Finalmente, muchos de los grandes proyectos genómicos dedicados a preguntas fundamentales como la determinación y caracterización de todos los elementos funcionales en el genoma humano están liderados por bioinformáticos. Los ejemplos más notables son Ewan Birney quien es el director del Instituto Europeo de Bioinformática (EMBL-EBI) y coordinador de ENCODE, un proyecto financiado con casi 400 millones de dólares en total, o el proyecto 1000 genomas liderado por Richard Durbin. Esto pone de manifiesto que se debe relacionar a la bioinformática con las grandes preguntas de las ciencias de la vida y no reducirla meramente a su aspecto técnico.

A las técnicas computacionales habría que aplicar un razonamiento similar al que Gilbert (Gilbert, 1991) trazaba en 1991 para las técnicas moleculares:

“The question of science always lie in what is not yet known. Although our techniques determine what questions we can study, they are not themselves the goal…. Widely used techniques begin as breakthroughs in a single laboratory, move to being used by many researchers, then by technicians, then to being taught in undergraduate courses.…”

Por eso, en esta asignatura no trataremos a la bioinformática y la biología computacional como campos diferentes sino como aspectos (técnicos y conceptuales) diferentes de una misma disciplina. Por eso se trabajará con la siguiente definición:

La bioinformática o biología computacional es aquella disciplina que se dedica a resolver problemas o cuestiones biológicas y/o biomédicas aplicando métodos computacionales.

Es decir, los métodos serán computacionales, incluyendo modelos matemáticos, estadísticos y físicos, sin embargo la finalidad será siempre biológica o biomédica.

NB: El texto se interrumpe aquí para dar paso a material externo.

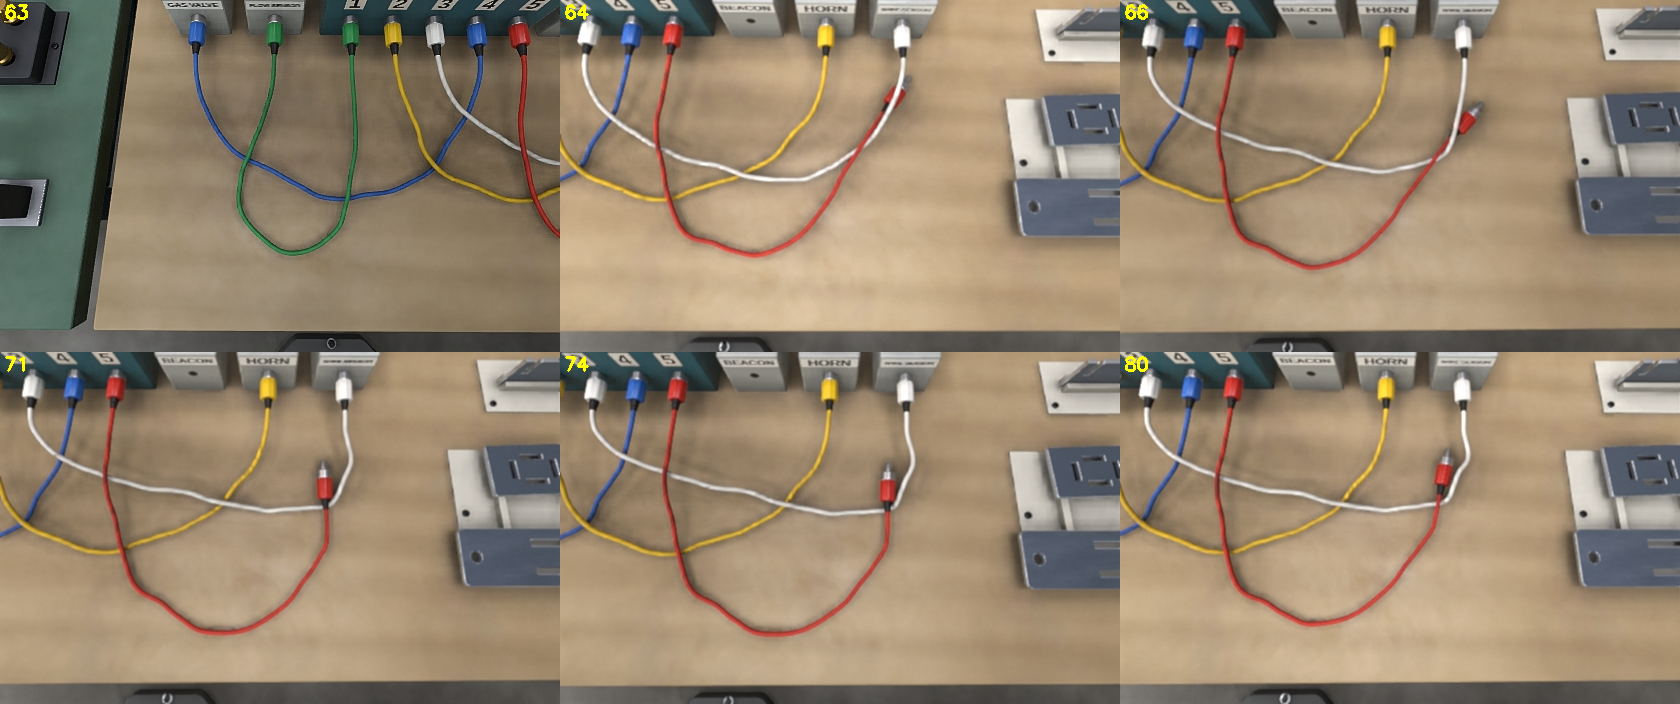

La bioinformática es clave en muchos campos como la genética molecular, la biotecnología, la evolución molecular o la genómica, que nace a partir de la ingeniería genética y los métodos de secuenciación del ADN. El ejemplo por excelencia es el proyecto genoma humano que tenía como objetivo principal la generación de las secuencias de la parte eucromatina del genoma humano. La bioinformática avanzaba mucho durante este proyecto convirtiéndose en uno de los motivos por los que se pudo terminar el proyecto incluso algunos años antes de lo previsto.

En general, las técnicas computacionales han sido adoptadas en virtualmente todas las ramas de las ciencias de la vida. Un ejemplo es la genética molecular que estudia la estructura y función de los genes a nivel molecular y en cuyo proceso la bioinformática es hoy en día de vital importancia. Podemos encontrar trabajando en este campo tanto genetistas que aprendieron bioinformática o bioinformáticos que aplican sus métodos a los problemas conceptuales de esta disciplina.

Hoy en día, se puede resumir que la bioinformática o biología computacional tiene dos aspectos, las técnicas computacionales y los problemas a los que se aplican que pueden ser de virtualmente todas las ramas de las ciencias de la vida. Así que se podría decir que como tecnología, la bioinformática se encarga de analizar y almacenar datos experimentales en bases de datos interconectados. Como disciplina, la bioinformática es un acercamiento holístico que usa datos masivos, a nivel de genoma completo que genera nuevas hipótesis y que detecta nuevos elementos funcionales.